Если я ощущаю его как границу, то он пребывает по ту сторону всякой относительности и служит опорой для подлинной коммуникации. Кажется, будто он ничего не требует для себя, кроме того, чем является для самой себя истинная экзистенция, восходящая в коммуникации с другой экзистенцией: не требует ни цены, ни культа, ни пропаганды. В мире мне встречается только экзистенция. Бог не живет в мире, как Он сам.
Молитва — это врывающаяся в сокровенное назойливость, на которую человек может решаться в крайности одиночества и нужды, которая, как повседневная привычка и оформленный обычай, есть проблематическая фиксация, из тех, в каких отказывает себе философия. Сопровождаясь повседневной уверенностью в близости к нам Бога, отношение к Богу лишилось бы глубины, придаваемой сомнением; сверхмирность Бога была бы упразднена, и мы обрели бы покой и довольство, которые экзистенция, взвесив, нашла бы слишком легкими. Ибо сокровенность Бога требует, кажется, от человека — мучить себя в сомнениях и бедах.
Помощь божества имеет для экзистенции не такой характер, что божество, слыша мой призыв, что-то делает или препятствует чему-то совершиться. Оно показывается мне в шифре и все-таки остается сокровенным. Шифр, в котором оно являет себя всего непосредственнее и решительнее, — это моя собственная деятельность. Молитва же, как удостоверение абсолютного сознания в его трансцендентной соотнесенности, есть некоммуникабельное, несводимое ни к какой объективной форме, экзистенциальное присутствие в его всякий раз историчной неповторимости — как восхождение к единому.
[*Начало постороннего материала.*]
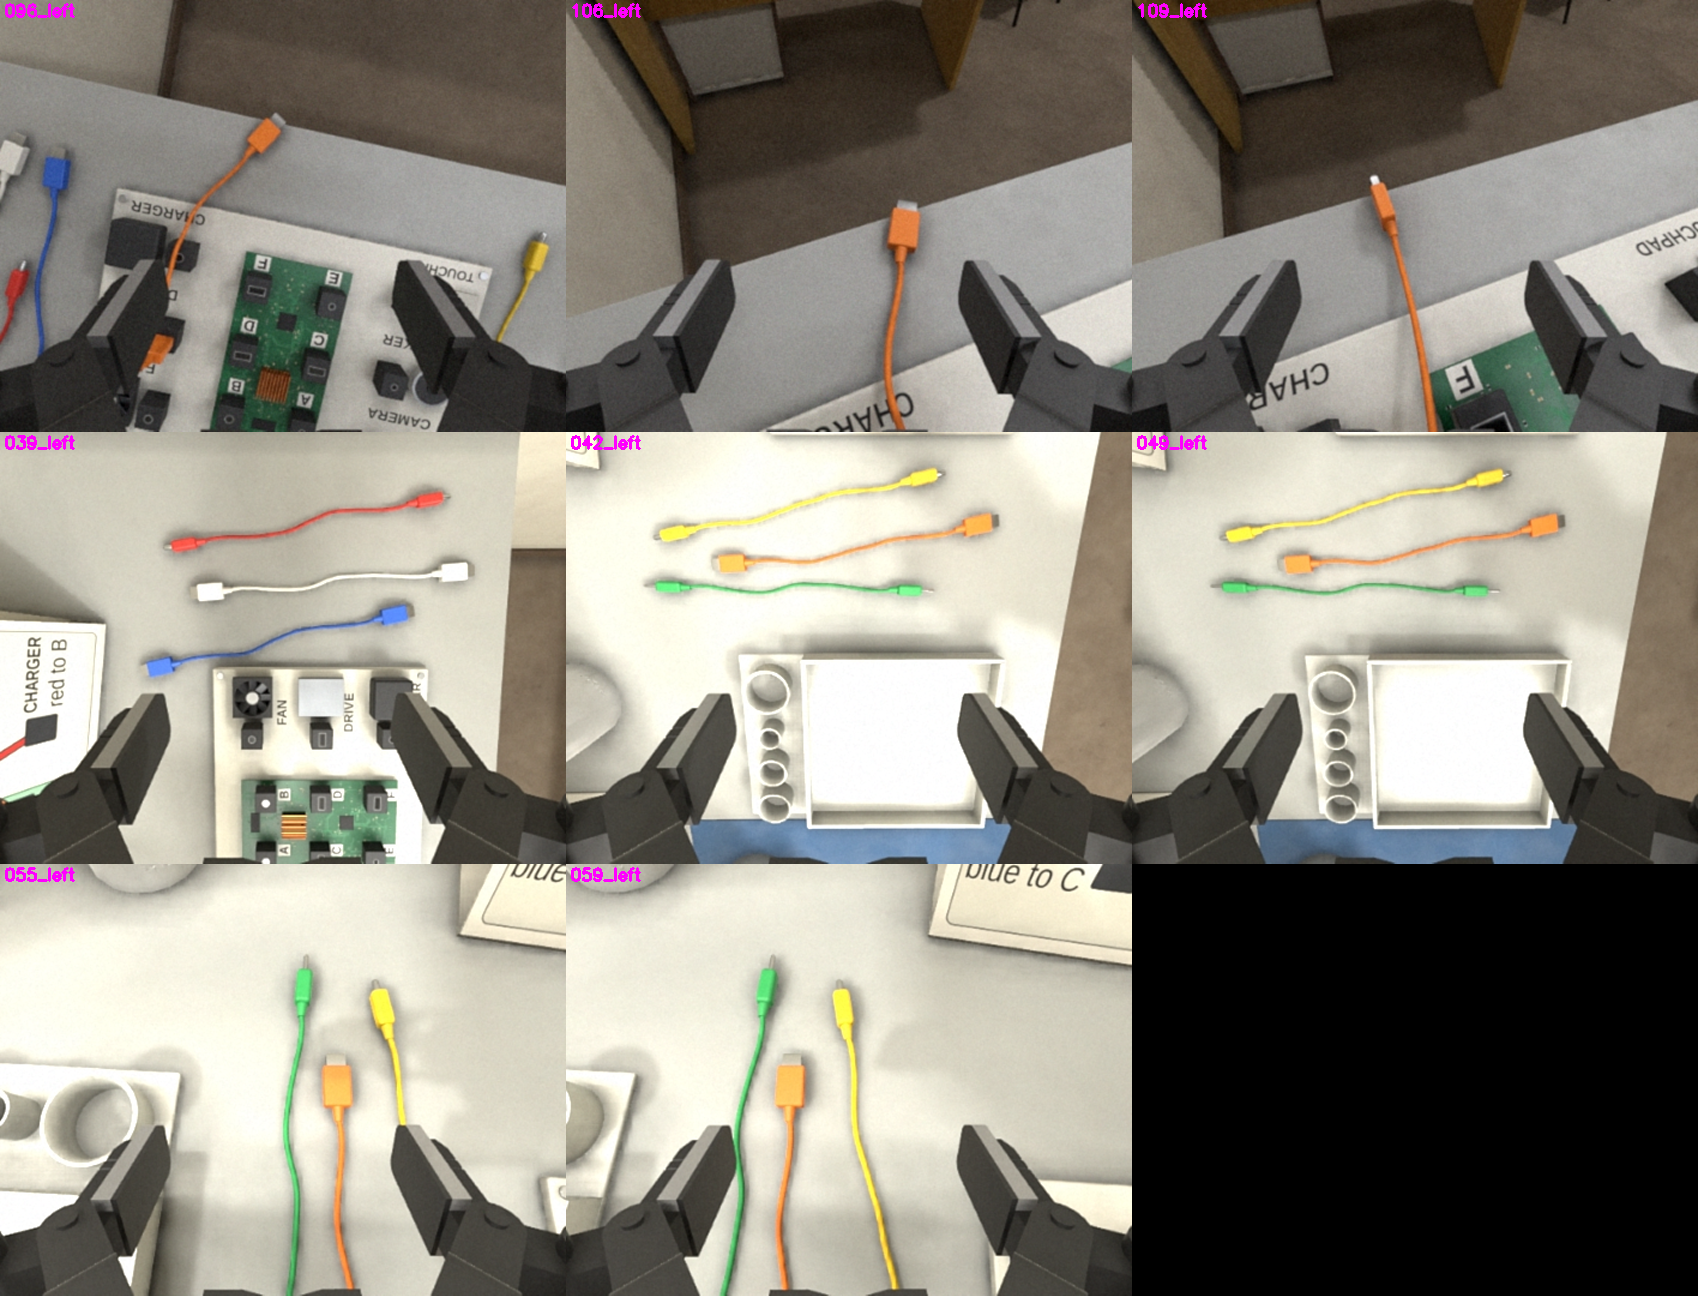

Однако уже и таких слов оказывается слишком много, если их считают выражением окончательного покоя. Восхождение к единому превратилось бы в некую уверенность, в которой я оставляю позади мир существования в его нескончаемой множественности, в его проблематичности и неоднозначности; в этой неверности по отношению к миру я устранился бы от действительности в облегчающую гармонию. Ибо единое подобно божеству, которое приходит в этот мир чужестранцем и помогает мне постольку, поскольку я, из экзистенциально единого, чувствую себя в единстве с ним. Но близость божества, которая кажется мне приходящей из какого-то иного мира, не должна заставить меня забыть о его отдаленности, в силу которой этот мир в его разорванности есть именно то, что он есть.
Единое, высшее и последнее прибежище, может превратиться в экзистенциальную угрозу, если его избирают не из действительности мира во всей полноте напряжения возможной экзистенции. Оно истинно лишь на той основе, на котором мы встречаем его: на основе безусловности единого в существовании экзистенции. Оно никогда не становится пребывающим покоем, в котором бы преодолевалось все прежде бывшее. В существовании я вынужден бываю вновь выступать из единения со своей трансценденцией, и нахожу путь обратно к упрямству, к возможностям падения и служения ночи и ко многому — движение по этому пути мне приходится повторять все время, пока я остаюсь во временном существовании. Ибо всякий покой скоро превращается в волю к счастью отвлеченного существования, не желающего, чтобы его беспокоили.